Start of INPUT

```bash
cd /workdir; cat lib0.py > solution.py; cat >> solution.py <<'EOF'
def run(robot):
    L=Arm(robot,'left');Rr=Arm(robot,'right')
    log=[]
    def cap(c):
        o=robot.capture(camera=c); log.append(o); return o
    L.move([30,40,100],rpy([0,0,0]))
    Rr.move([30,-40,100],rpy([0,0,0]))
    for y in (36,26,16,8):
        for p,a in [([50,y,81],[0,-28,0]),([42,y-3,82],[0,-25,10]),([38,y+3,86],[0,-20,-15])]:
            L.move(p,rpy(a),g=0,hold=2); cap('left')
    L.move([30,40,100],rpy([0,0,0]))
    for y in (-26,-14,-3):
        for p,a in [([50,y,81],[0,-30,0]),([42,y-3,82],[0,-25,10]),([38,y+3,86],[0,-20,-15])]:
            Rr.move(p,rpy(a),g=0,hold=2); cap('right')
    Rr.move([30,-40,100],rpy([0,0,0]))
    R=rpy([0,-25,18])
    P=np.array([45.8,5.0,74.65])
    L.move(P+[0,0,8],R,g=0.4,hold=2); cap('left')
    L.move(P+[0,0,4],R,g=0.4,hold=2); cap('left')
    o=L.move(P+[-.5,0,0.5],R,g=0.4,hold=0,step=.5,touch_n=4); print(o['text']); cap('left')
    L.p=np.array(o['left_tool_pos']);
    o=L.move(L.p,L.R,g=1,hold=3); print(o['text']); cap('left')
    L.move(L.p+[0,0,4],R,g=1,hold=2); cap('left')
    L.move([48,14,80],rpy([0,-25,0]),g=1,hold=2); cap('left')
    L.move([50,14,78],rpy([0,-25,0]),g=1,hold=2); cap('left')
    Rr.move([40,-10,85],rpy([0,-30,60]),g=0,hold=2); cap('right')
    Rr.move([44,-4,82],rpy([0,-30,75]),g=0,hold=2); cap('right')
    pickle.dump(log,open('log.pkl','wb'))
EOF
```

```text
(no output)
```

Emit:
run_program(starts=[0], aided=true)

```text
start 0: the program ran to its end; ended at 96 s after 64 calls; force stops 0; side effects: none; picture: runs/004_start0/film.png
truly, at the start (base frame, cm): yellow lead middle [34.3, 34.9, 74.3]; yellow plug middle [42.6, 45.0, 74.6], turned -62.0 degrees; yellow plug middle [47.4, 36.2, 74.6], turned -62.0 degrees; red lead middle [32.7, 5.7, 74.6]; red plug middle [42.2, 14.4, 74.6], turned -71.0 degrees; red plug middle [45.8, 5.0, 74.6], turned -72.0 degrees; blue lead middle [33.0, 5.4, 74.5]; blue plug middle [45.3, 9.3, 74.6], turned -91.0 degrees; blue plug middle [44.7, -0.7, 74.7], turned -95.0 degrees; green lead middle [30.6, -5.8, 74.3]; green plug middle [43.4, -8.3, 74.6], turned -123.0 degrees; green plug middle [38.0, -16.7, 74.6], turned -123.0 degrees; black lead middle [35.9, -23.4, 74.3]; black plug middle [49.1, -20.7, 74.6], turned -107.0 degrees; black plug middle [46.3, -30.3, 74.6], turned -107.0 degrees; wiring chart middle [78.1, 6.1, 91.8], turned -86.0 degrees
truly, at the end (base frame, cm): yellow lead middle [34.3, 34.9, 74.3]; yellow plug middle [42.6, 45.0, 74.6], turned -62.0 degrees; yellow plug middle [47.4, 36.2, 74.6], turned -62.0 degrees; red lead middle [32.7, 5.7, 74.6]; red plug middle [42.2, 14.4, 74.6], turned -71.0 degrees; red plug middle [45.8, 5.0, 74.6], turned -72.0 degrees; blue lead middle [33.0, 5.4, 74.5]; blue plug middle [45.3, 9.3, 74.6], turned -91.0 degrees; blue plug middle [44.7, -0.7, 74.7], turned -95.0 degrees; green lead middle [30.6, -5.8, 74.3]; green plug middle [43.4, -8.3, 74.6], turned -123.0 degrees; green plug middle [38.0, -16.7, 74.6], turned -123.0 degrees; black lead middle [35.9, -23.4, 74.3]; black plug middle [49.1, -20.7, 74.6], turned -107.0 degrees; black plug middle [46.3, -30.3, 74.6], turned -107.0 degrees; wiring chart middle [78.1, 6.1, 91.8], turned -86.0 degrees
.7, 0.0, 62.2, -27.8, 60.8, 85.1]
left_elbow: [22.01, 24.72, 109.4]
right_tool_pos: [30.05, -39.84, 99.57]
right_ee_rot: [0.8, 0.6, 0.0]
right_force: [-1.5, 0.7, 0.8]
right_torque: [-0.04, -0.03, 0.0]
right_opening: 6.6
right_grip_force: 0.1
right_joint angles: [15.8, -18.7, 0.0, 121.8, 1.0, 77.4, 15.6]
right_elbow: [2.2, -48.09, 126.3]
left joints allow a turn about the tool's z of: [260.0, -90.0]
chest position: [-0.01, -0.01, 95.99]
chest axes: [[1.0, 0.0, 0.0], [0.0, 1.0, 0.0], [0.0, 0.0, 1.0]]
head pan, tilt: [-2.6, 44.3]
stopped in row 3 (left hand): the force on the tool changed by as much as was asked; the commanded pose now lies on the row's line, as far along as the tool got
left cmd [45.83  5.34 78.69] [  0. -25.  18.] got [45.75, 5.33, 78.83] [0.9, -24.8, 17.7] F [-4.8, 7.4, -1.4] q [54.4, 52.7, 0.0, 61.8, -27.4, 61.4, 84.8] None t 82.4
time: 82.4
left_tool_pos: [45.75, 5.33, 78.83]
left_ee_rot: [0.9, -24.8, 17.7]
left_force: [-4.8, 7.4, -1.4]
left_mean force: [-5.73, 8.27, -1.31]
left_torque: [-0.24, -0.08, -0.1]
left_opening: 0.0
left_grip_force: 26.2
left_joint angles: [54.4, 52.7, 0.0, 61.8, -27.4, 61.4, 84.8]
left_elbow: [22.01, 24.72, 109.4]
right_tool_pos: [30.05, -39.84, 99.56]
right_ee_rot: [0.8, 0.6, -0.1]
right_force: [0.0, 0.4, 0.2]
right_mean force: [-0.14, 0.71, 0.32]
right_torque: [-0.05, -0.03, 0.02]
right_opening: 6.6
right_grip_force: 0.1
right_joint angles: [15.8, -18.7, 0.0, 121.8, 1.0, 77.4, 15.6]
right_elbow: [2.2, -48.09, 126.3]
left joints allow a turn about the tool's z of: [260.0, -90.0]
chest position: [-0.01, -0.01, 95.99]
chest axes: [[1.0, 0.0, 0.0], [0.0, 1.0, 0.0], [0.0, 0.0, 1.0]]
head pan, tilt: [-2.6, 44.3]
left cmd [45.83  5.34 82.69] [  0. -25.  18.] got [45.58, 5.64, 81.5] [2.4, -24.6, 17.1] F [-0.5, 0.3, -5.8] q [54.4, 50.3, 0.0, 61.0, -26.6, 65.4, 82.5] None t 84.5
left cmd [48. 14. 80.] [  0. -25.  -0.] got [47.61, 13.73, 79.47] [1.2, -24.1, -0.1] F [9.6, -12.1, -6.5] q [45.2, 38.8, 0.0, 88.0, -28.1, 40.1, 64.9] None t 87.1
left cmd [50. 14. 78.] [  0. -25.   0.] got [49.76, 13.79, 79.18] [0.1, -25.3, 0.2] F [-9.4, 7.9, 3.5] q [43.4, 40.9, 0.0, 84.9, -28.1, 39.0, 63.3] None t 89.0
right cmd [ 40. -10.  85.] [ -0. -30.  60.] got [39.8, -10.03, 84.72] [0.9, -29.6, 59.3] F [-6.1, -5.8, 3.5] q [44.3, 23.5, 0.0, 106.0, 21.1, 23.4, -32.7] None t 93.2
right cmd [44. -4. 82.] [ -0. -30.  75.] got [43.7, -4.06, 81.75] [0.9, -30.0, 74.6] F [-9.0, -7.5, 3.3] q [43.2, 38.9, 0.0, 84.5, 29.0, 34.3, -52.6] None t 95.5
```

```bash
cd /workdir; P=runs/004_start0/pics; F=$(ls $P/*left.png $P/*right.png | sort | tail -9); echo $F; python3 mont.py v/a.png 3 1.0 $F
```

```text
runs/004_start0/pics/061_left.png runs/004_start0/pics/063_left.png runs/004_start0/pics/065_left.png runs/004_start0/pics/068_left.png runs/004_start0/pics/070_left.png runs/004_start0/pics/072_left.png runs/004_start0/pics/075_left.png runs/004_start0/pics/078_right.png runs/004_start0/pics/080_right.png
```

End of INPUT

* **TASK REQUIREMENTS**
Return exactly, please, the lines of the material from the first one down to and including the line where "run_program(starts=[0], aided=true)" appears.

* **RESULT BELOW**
```bash
cd /workdir; cat lib0.py > solution.py; cat >> solution.py <<'EOF'
def run(robot):
    L=Arm(robot,'left');Rr=Arm(robot,'right')
    log=[]
    def cap(c):
        o=robot.capture(camera=c); log.append(o); return o
    L.move([30,40,100],rpy([0,0,0]))
    Rr.move([30,-40,100],rpy([0,0,0]))
    for y in (36,26,16,8):
        for p,a in [([50,y,81],[0,-28,0]),([42,y-3,82],[0,-25,10]),([38,y+3,86],[0,-20,-15])]:
            L.move(p,rpy(a),g=0,hold=2); cap('left')
    L.move([30,40,100],rpy([0,0,0]))
    for y in (-26,-14,-3):
        for p,a in [([50,y,81],[0,-30,0]),([42,y-3,82],[0,-25,10]),([38,y+3,86],[0,-20,-15])]:
            Rr.move(p,rpy(a),g=0,hold=2); cap('right')
    Rr.move([30,-40,100],rpy([0,0,0]))
    R=rpy([0,-25,18])
    P=np.array([45.8,5.0,74.65])
    L.move(P+[0,0,8],R,g=0.4,hold=2); cap('left')
    L.move(P+[0,0,4],R,g=0.4,hold=2); cap('left')
    o=L.move(P+[-.5,0,0.5],R,g=0.4,hold=0,step=.5,touch_n=4); print(o['text']); cap('left')
    L.p=np.array(o['left_tool_pos']);
    o=L.move(L.p,L.R,g=1,hold=3); print(o['text']); cap('left')
    L.move(L.p+[0,0,4],R,g=1,hold=2); cap('left')
    L.move([48,14,80],rpy([0,-25,0]),g=1,hold=2); cap('left')
    L.move([50,14,78],rpy([0,-25,0]),g=1,hold=2); cap('left')
    Rr.move([40,-10,85],rpy([0,-30,60]),g=0,hold=2); cap('right')
    Rr.move([44,-4,82],rpy([0,-30,75]),g=0,hold=2); cap('right')
    pickle.dump(log,open('log.pkl','wb'))
EOF
```

```text
(no output)
```

Emit:
run_program(starts=[0], aided=true)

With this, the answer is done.